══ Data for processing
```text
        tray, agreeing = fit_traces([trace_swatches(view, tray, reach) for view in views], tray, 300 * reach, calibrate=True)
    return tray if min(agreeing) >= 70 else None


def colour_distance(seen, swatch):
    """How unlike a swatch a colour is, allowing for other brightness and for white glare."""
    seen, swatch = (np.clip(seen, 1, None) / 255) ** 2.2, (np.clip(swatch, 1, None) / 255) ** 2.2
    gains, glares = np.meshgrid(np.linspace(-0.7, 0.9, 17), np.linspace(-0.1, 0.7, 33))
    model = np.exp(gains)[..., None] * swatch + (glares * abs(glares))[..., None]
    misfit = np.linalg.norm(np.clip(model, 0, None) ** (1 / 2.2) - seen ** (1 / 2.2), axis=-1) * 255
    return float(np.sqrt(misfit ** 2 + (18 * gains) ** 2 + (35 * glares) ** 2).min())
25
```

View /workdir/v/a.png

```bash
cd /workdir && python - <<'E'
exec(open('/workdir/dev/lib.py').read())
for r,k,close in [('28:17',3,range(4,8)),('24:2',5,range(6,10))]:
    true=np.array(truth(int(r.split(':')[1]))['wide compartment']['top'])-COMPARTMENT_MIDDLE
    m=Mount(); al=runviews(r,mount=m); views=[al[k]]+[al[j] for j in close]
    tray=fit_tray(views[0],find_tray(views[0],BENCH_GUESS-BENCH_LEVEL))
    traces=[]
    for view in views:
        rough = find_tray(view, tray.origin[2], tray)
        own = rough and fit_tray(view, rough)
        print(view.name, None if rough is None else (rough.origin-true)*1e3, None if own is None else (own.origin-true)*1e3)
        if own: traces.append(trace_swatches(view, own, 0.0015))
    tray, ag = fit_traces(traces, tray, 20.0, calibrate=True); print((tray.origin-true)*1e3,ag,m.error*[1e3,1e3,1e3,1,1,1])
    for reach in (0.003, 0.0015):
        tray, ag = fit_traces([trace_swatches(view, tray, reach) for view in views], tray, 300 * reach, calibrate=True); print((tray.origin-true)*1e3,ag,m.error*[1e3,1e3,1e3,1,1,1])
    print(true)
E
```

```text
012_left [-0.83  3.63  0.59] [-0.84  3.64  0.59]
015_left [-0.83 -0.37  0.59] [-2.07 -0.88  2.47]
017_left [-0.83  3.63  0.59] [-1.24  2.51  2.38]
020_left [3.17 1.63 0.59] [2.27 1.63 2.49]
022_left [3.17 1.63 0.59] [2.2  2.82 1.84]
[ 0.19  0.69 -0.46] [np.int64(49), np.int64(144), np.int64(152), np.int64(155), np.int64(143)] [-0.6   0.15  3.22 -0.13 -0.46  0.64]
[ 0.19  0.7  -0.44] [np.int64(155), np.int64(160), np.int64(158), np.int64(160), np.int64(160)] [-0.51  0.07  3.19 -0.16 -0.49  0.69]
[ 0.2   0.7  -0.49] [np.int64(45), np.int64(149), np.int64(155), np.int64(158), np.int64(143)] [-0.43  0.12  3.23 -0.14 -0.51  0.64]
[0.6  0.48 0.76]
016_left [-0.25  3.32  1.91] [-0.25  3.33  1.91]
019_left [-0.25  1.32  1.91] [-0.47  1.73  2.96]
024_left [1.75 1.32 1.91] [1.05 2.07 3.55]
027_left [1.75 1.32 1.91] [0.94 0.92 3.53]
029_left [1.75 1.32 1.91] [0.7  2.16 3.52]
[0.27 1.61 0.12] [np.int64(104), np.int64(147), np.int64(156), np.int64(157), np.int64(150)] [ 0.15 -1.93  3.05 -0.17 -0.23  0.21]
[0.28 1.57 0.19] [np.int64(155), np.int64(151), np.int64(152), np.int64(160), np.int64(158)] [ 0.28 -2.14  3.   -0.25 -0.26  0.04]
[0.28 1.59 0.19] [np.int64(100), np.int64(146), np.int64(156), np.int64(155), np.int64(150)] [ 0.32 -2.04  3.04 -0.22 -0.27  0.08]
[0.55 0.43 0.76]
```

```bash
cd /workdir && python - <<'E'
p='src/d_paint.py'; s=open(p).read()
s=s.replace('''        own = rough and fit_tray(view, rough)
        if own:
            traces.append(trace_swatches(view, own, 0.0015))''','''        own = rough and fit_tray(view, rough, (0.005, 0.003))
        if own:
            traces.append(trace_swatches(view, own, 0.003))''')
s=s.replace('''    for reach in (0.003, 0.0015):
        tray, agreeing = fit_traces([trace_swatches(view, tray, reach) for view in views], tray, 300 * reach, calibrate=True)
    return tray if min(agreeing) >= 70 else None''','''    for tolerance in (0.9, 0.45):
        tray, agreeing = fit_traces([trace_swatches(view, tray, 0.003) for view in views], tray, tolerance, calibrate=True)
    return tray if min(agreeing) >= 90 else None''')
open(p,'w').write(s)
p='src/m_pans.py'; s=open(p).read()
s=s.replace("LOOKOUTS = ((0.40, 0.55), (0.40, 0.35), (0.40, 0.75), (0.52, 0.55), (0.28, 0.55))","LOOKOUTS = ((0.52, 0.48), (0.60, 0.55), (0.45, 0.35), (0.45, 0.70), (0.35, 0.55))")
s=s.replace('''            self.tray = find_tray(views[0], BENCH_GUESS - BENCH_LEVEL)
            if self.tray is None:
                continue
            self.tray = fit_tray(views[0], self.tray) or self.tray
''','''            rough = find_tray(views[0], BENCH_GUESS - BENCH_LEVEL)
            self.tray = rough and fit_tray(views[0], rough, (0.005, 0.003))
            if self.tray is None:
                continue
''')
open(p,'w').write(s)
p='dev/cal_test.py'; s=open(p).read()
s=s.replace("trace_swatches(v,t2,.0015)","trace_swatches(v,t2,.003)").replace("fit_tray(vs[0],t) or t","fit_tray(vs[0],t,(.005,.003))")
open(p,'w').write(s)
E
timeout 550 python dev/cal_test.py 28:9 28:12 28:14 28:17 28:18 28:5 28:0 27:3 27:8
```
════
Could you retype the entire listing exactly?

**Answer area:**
```text
        tray, agreeing = fit_traces([trace_swatches(view, tray, reach) for view in views], tray, 300 * reach, calibrate=True)
    return tray if min(agreeing) >= 70 else None


def colour_distance(seen, swatch):
    """How unlike a swatch a colour is, allowing for other brightness and for white glare."""
    seen, swatch = (np.clip(seen, 1, None) / 255) ** 2.2, (np.clip(swatch, 1, None) / 255) ** 2.2
    gains, glares = np.meshgrid(np.linspace(-0.7, 0.9, 17), np.linspace(-0.1, 0.7, 33))
    model = np.exp(gains)[..., None] * swatch + (glares * abs(glares))[..., None]
    misfit = np.linalg.norm(np.clip(model, 0, None) ** (1 / 2.2) - seen ** (1 / 2.2), axis=-1) * 255
    return float(np.sqrt(misfit ** 2 + (18 * gains) ** 2 + (35 * glares) ** 2).min())
25
```

View /workdir/v/a.png

```bash
cd /workdir && python - <<'E'
exec(open('/workdir/dev/lib.py').read())
for r,k,close in [('28:17',3,range(4,8)),('24:2',5,range(6,10))]:
    true=np.array(truth(int(r.split(':')[1]))['wide compartment']['top'])-COMPARTMENT_MIDDLE
    m=Mount(); al=runviews(r,mount=m); views=[al[k]]+[al[j] for j in close]
    tray=fit_tray(views[0],find_tray(views[0],BENCH_GUESS-BENCH_LEVEL))
    traces=[]
    for view in views:
        rough = find_tray(view, tray.origin[2], tray)
        own = rough and fit_tray(view, rough)
        print(view.name, None if rough is None else (rough.origin-true)*1e3, None if own is None else (own.origin-true)*1e3)
        if own: traces.append(trace_swatches(view, own, 0.0015))
    tray, ag = fit_traces(traces, tray, 20.0, calibrate=True); print((tray.origin-true)*1e3,ag,m.error*[1e3,1e3,1e3,1,1,1])
    for reach in (0.003, 0.0015):
        tray, ag = fit_traces([trace_swatches(view, tray, reach) for view in views], tray, 300 * reach, calibrate=True); print((tray.origin-true)*1e3,ag,m.error*[1e3,1e3,1e3,1,1,1])
    print(true)
E
```

```text
012_left [-0.83  3.63  0.59] [-0.84  3.64  0.59]
015_left [-0.83 -0.37  0.59] [-2.07 -0.88  2.47]
017_left [-0.83  3.63  0.59] [-1.24  2.51  2.38]
020_left [3.17 1.63 0.59] [2.27 1.63 2.49]
022_left [3.17 1.63 0.59] [2.2  2.82 1.84]
[ 0.19  0.69 -0.46] [np.int64(49), np.int64(144), np.int64(152), np.int64(155), np.int64(143)] [-0.6   0.15  3.22 -0.13 -0.46  0.64]
[ 0.19  0.7  -0.44] [np.int64(155), np.int64(160), np.int64(158), np.int64(160), np.int64(160)] [-0.51  0.07  3.19 -0.16 -0.49  0.69]
[ 0.2   0.7  -0.49] [np.int64(45), np.int64(149), np.int64(155), np.int64(158), np.int64(143)] [-0.43  0.12  3.23 -0.14 -0.51  0.64]
[0.6  0.48 0.76]
016_left [-0.25  3.32  1.91] [-0.25  3.33  1.91]
019_left [-0.25  1.32  1.91] [-0.47  1.73  2.96]
024_left [1.75 1.32 1.91] [1.05 2.07 3.55]
027_left [1.75 1.32 1.91] [0.94 0.92 3.53]
029_left [1.75 1.32 1.91] [0.7  2.16 3.52]
[0.27 1.61 0.12] [np.int64(104), np.int64(147), np.int64(156), np.int64(157), np.int64(150)] [ 0.15 -1.93  3.05 -0.17 -0.23  0.21]
[0.28 1.57 0.19] [np.int64(155), np.int64(151), np.int64(152), np.int64(160), np.int64(158)] [ 0.28 -2.14  3.   -0.25 -0.26  0.04]
[0.28 1.59 0.19] [np.int64(100), np.int64(146), np.int64(156), np.int64(155), np.int64(150)] [ 0.32 -2.04  3.04 -0.22 -0.27  0.08]
[0.55 0.43 0.76]
```

```bash
cd /workdir && python - <<'E'
p='src/d_paint.py'; s=open(p).read()
s=s.replace('''        own = rough and fit_tray(view, rough)
        if own:
            traces.append(trace_swatches(view, own, 0.0015))''','''        own = rough and fit_tray(view, rough, (0.005, 0.003))
        if own:
            traces.append(trace_swatches(view, own, 0.003))''')
s=s.replace('''    for reach in (0.003, 0.0015):
        tray, agreeing = fit_traces([trace_swatches(view, tray, reach) for view in views], tray, 300 * reach, calibrate=True)
    return tray if min(agreeing) >= 70 else None''','''    for tolerance in (0.9, 0.45):
        tray, agreeing = fit_traces([trace_swatches(view, tray, 0.003) for view in views], tray, tolerance, calibrate=True)
    return tray if min(agreeing) >= 90 else None''')
open(p,'w').write(s)
p='src/m_pans.py'; s=open(p).read()
s=s.replace("LOOKOUTS = ((0.40, 0.55), (0.40, 0.35), (0.40, 0.75), (0.52, 0.55), (0.28, 0.55))","LOOKOUTS = ((0.52, 0.48), (0.60, 0.55), (0.45, 0.35), (0.45, 0.70), (0.35, 0.55))")
s=s.replace('''            self.tray = find_tray(views[0], BENCH_GUESS - BENCH_LEVEL)
            if self.tray is None:
                continue
            self.tray = fit_tray(views[0], self.tray) or self.tray
''','''            rough = find_tray(views[0], BENCH_GUESS - BENCH_LEVEL)
            self.tray = rough and fit_tray(views[0], rough, (0.005, 0.003))
            if self.tray is None:
                continue
''')
open(p,'w').write(s)
p='dev/cal_test.py'; s=open(p).read()
s=s.replace("trace_swatches(v,t2,.0015)","trace_swatches(v,t2,.003)").replace("fit_tray(vs[0],t) or t","fit_tray(vs[0],t,(.005,.003))")
open(p,'w').write(s)
E
timeout 550 python dev/cal_test.py 28:9 28:12 28:14 28:17 28:18 28:5 28:0 27:3 27:8
```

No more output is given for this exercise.